Goals are great for focusing our efforts, and with support and guidance, they can help us feel accomplished and focused. This time of year does have a way of feeling fresh and new. December chugged along, and suddenly you were on a break. Two weeks of something different than work. More time with family or time with yourself, and now we are back at it with our busy schedules, school routines, and of course, students. January feels very different from the fall, when your students were new to you, perhaps needing a bit more structure and patience from you, and now they are older and understand your routines a bit more. Goal setting for our students allows them to reflect on themselves and work towards something, which can feel really good. It’s also a great way to recharge! Goals can be class-wide, support a few kids, or be individual. The key is to get kids thinking and talking about their learning, to see that they are on a trajectory, always working on something for themselves and for their classroom community.


If your class is new to goal-setting, a class goal is a great way to start layering in language around reflection and planning in a community where we are all working towards the same objective.
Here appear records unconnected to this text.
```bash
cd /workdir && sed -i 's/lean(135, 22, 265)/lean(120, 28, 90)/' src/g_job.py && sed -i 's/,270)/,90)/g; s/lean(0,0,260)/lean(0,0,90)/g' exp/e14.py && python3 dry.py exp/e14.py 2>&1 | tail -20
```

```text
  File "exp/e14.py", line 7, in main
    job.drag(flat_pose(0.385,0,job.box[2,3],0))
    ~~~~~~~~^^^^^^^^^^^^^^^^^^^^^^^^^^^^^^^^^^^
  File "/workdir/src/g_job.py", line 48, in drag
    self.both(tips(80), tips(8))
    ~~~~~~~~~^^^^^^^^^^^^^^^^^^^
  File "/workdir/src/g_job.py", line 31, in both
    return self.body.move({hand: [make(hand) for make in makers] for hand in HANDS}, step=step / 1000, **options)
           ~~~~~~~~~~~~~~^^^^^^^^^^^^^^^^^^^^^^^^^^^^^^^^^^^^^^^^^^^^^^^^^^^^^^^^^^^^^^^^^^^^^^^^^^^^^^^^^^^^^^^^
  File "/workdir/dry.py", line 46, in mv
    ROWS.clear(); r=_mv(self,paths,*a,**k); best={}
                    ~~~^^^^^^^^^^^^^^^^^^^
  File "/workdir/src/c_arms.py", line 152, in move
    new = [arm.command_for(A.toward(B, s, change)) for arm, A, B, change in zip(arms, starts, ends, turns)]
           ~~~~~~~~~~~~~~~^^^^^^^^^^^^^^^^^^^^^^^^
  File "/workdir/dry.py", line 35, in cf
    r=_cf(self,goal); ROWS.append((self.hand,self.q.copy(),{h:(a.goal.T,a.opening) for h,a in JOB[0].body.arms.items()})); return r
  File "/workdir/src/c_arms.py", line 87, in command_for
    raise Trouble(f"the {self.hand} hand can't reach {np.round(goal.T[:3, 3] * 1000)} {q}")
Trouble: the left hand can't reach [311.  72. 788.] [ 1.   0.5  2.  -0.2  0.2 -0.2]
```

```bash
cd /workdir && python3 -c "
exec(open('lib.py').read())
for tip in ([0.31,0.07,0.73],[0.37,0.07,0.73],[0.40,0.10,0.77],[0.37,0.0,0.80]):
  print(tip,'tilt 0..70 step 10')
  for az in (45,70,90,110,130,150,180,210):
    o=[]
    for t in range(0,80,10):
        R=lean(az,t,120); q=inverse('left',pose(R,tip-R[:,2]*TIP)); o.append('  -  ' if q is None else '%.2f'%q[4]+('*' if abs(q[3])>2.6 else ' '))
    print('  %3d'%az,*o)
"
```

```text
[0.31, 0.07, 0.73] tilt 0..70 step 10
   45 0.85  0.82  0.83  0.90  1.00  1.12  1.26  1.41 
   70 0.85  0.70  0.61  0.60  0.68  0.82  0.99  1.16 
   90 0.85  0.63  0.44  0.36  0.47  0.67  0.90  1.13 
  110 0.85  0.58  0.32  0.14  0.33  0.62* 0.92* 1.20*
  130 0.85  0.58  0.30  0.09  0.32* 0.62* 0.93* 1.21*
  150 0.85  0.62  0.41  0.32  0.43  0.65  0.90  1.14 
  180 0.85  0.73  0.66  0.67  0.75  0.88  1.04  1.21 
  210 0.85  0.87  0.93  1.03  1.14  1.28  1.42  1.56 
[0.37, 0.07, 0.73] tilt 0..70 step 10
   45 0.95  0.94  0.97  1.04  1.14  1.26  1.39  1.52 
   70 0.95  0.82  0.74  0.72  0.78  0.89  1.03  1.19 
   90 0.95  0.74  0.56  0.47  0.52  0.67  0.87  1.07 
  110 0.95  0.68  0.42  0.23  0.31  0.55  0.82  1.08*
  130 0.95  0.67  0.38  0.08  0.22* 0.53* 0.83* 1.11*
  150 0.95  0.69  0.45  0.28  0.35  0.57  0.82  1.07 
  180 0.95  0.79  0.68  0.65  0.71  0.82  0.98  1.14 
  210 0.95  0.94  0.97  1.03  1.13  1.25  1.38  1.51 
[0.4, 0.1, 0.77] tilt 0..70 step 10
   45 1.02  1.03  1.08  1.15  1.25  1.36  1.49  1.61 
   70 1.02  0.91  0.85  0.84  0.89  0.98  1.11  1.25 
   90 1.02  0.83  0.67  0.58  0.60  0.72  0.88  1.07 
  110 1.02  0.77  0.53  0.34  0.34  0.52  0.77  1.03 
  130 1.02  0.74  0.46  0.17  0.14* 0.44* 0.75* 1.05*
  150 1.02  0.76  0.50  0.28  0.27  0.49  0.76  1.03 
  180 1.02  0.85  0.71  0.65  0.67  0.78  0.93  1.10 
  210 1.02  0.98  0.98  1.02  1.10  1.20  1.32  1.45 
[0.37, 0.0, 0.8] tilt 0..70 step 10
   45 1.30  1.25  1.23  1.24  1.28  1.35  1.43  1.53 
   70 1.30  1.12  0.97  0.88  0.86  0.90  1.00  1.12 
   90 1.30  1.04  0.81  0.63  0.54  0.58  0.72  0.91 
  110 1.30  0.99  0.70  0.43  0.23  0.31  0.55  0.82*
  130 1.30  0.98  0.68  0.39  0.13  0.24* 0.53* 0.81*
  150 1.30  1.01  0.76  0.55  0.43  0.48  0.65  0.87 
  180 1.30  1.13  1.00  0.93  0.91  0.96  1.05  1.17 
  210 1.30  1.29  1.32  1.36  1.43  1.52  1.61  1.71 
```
Class goals can be focused on transitions, say, “Clean up after choice time in 5 minutes,” or stamina, “Write for 20 minutes,” or work on a particular skill. Below I have included a class goal for a kindergarten class to add more labels to their writing. We created a goal as a class, getting kids to share WHY the goal was important, then for a few days, we gave a ton of feedback around the goal, complimenting, reminding, and sharing tools that might help. After about two weeks, we checked in. How was the goal going? Did it feel easy or hard to reach the goal? Do we need to change the language of the goal or create a new goal entirely? The whole process helped kids get more letters down on the page, but it also helped us as adults give consistent feedback because we knew what we were looking for as well!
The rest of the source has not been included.